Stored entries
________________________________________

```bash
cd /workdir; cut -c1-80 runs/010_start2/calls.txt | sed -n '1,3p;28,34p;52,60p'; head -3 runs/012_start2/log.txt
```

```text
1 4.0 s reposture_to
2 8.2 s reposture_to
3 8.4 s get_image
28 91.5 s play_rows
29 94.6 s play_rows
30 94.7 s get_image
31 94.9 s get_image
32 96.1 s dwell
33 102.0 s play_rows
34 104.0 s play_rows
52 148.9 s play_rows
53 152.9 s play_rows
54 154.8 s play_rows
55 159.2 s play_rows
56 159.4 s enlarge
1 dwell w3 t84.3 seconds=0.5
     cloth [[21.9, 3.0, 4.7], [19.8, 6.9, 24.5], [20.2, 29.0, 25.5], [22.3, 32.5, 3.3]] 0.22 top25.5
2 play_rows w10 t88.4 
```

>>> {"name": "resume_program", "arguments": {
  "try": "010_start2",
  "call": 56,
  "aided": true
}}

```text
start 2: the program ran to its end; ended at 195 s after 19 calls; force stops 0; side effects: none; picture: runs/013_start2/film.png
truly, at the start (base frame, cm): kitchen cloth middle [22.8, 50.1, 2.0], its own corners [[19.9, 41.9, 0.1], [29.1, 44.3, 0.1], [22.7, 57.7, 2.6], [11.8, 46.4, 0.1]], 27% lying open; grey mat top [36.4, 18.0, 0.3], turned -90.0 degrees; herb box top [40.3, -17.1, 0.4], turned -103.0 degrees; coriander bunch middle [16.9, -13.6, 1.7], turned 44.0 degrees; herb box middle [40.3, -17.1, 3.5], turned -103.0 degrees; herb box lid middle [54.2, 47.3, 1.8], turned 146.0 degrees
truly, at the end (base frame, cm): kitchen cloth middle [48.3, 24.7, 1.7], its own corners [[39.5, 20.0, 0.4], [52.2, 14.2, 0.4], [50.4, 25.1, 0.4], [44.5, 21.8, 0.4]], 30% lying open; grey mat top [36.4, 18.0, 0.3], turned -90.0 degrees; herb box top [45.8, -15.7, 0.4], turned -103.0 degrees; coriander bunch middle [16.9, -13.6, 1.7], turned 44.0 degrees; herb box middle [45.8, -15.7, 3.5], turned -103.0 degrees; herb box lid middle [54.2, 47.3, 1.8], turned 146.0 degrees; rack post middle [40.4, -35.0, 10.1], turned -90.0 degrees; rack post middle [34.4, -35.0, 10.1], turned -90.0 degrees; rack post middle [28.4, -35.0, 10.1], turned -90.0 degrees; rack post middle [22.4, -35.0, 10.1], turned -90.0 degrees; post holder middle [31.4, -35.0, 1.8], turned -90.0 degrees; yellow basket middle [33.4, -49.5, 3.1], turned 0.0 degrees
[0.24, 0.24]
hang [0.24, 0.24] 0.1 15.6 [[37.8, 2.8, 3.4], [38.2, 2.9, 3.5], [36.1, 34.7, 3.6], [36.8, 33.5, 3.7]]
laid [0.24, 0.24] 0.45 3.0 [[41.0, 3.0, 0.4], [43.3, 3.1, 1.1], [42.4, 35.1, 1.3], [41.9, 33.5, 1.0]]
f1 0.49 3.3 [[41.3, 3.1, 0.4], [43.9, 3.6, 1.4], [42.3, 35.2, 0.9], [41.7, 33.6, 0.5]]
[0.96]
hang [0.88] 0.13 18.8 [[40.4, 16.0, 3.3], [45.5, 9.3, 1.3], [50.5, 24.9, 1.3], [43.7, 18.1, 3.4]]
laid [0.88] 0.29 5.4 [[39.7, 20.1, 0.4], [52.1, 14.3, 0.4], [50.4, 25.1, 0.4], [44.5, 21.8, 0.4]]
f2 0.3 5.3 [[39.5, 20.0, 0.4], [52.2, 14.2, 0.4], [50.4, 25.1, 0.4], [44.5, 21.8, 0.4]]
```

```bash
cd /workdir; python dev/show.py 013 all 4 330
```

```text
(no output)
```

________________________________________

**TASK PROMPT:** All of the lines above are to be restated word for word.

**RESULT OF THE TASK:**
```bash
cd /workdir; cut -c1-80 runs/010_start2/calls.txt | sed -n '1,3p;28,34p;52,60p'; head -3 runs/012_start2/log.txt
```

```text
1 4.0 s reposture_to
2 8.2 s reposture_to
3 8.4 s get_image
28 91.5 s play_rows
29 94.6 s play_rows
30 94.7 s get_image
31 94.9 s get_image
32 96.1 s dwell
33 102.0 s play_rows
34 104.0 s play_rows
52 148.9 s play_rows
53 152.9 s play_rows
54 154.8 s play_rows
55 159.2 s play_rows
56 159.4 s enlarge
1 dwell w3 t84.3 seconds=0.5
     cloth [[21.9, 3.0, 4.7], [19.8, 6.9, 24.5], [20.2, 29.0, 25.5], [22.3, 32.5, 3.3]] 0.22 top25.5
2 play_rows w10 t88.4 
```

>>> {"name": "resume_program", "arguments": {
  "try": "010_start2",
  "call": 56,
  "aided": true
}}

```text
start 2: the program ran to its end; ended at 195 s after 19 calls; force stops 0; side effects: none; picture: runs/013_start2/film.png
truly, at the start (base frame, cm): kitchen cloth middle [22.8, 50.1, 2.0], its own corners [[19.9, 41.9, 0.1], [29.1, 44.3, 0.1], [22.7, 57.7, 2.6], [11.8, 46.4, 0.1]], 27% lying open; grey mat top [36.4, 18.0, 0.3], turned -90.0 degrees; herb box top [40.3, -17.1, 0.4], turned -103.0 degrees; coriander bunch middle [16.9, -13.6, 1.7], turned 44.0 degrees; herb box middle [40.3, -17.1, 3.5], turned -103.0 degrees; herb box lid middle [54.2, 47.3, 1.8], turned 146.0 degrees
truly, at the end (base frame, cm): kitchen cloth middle [48.3, 24.7, 1.7], its own corners [[39.5, 20.0, 0.4], [52.2, 14.2, 0.4], [50.4, 25.1, 0.4], [44.5, 21.8, 0.4]], 30% lying open; grey mat top [36.4, 18.0, 0.3], turned -90.0 degrees; herb box top [45.8, -15.7, 0.4], turned -103.0 degrees; coriander bunch middle [16.9, -13.6, 1.7], turned 44.0 degrees; herb box middle [45.8, -15.7, 3.5], turned -103.0 degrees; herb box lid middle [54.2, 47.3, 1.8], turned 146.0 degrees; rack post middle [40.4, -35.0, 10.1], turned -90.0 degrees; rack post middle [34.4, -35.0, 10.1], turned -90.0 degrees; rack post middle [28.4, -35.0, 10.1], turned -90.0 degrees; rack post middle [22.4, -35.0, 10.1], turned -90.0 degrees; post holder middle [31.4, -35.0, 1.8], turned -90.0 degrees; yellow basket middle [33.4, -49.5, 3.1], turned 0.0 degrees
[0.24, 0.24]
hang [0.24, 0.24] 0.1 15.6 [[37.8, 2.8, 3.4], [38.2, 2.9, 3.5], [36.1, 34.7, 3.6], [36.8, 33.5, 3.7]]
laid [0.24, 0.24] 0.45 3.0 [[41.0, 3.0, 0.4], [43.3, 3.1, 1.1], [42.4, 35.1, 1.3], [41.9, 33.5, 1.0]]
f1 0.49 3.3 [[41.3, 3.1, 0.4], [43.9, 3.6, 1.4], [42.3, 35.2, 0.9], [41.7, 33.6, 0.5]]
[0.96]
hang [0.88] 0.13 18.8 [[40.4, 16.0, 3.3], [45.5, 9.3, 1.3], [50.5, 24.9, 1.3], [43.7, 18.1, 3.4]]
laid [0.88] 0.29 5.4 [[39.7, 20.1, 0.4], [52.1, 14.3, 0.4], [50.4, 25.1, 0.4], [44.5, 21.8, 0.4]]
f2 0.3 5.3 [[39.5, 20.0, 0.4], [52.2, 14.2, 0.4], [50.4, 25.1, 0.4], [44.5, 21.8, 0.4]]
```

```bash
cd /workdir; python dev/show.py 013 all 4 330
```

```text
(no output)
```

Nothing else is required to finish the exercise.